I think we need to talk more openly about the gender-based assumptions and desires that lie behind the Marriage Tax Allowance. It’s not enough to say that the sexism’s not there in writing. It’s there in theory and in practice and it will have an impact on people’s lives.

9 thoughts on “Married Couple’s Tax Allowance: Let’s talk about sexism

    1. Unfortunately it is born out by the data in some instances, although Sarah misses out tobacco. Women are actually much more likely to spend the money on the kids as well as themselves and things which benefit the whole family.

      (Most recent that I can think of is in central America looking at evaluating some of the transfer programmes there, but it also happens in older European data – you could argue that we’ve moved to a more equal state of affairs since then but I haven’t seen data either way on that).

      1. Hi Geeky. I think you need to be careful about such ‘data’ and how it is used. The fact that a person purchases something (because that is the division of responsibility within a family) does not equate to that person being more child-focused in their spending. Neither should we ignore the fact that most of these studies are funded and researched by standpoint academics whose purpose is to transfer money ‘from the wallet to the purse’. Financial independence was a key aim of second wave feminists and it spawned a huge academic industry to support it. Women’s financial independence is a perfectly laudable aim, but to justify it by suggesting that fathers spend money on themselves and not there family, is shameful. Let’s not forget that British men work some of the longest hours in the industrial world and that is spent across the family. As someone who works very closely with families and works on policy around families, I find Sarah Ditum’s comments as juvenile as I would someone who claimed that women spend all the household income on bingo, vodka and make up. It’s just silly.

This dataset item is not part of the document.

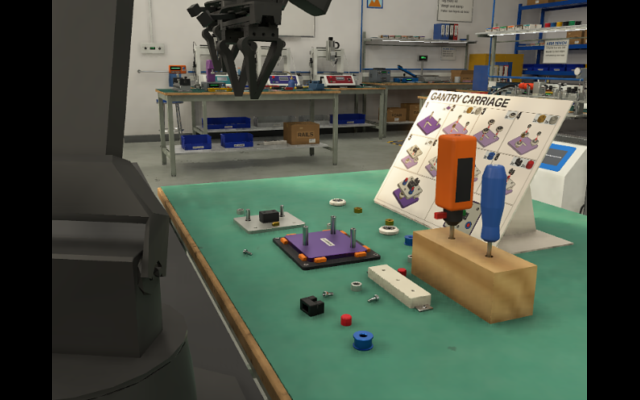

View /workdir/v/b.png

        1. I’m not talking about individual spending on certain items, on which I take your point, but changes in household spending depending on who is receiving the money. There are several economic models which look at household decision making over types of work (paid, unpaid in the home) and consumption/purchases. One idea is the “unitary model” in which it doesn’t matter who brings in the money, the household makes a decision effectively as a single unit based on the income available. However other models of all varieties place importance on who brings in that money. Time and again empirical research has refuted the unitary model, and a common way of doing this is by looking at cash transfers to women. Sometimes these are new benefits for the family, sometimes (like for UK child benefit) you’re looking at a change in allocation from father to mother. Many of these instances find not only that consumption patterns are affected by who receives these transfers, but also that spending on children increases if mothers receive the transfers.

  1. “husbands being rewarded for having wives who don’t earn — rankles” << This. Davey-babes wants to go back to the 50s. Such a sunny time for women. Frightening.

    1. What is the *deal* with politicians right now?? Here in the U.S. most of them appear to be trying their very, very hardest to head back to the ’50s. It’s an awfully scary time!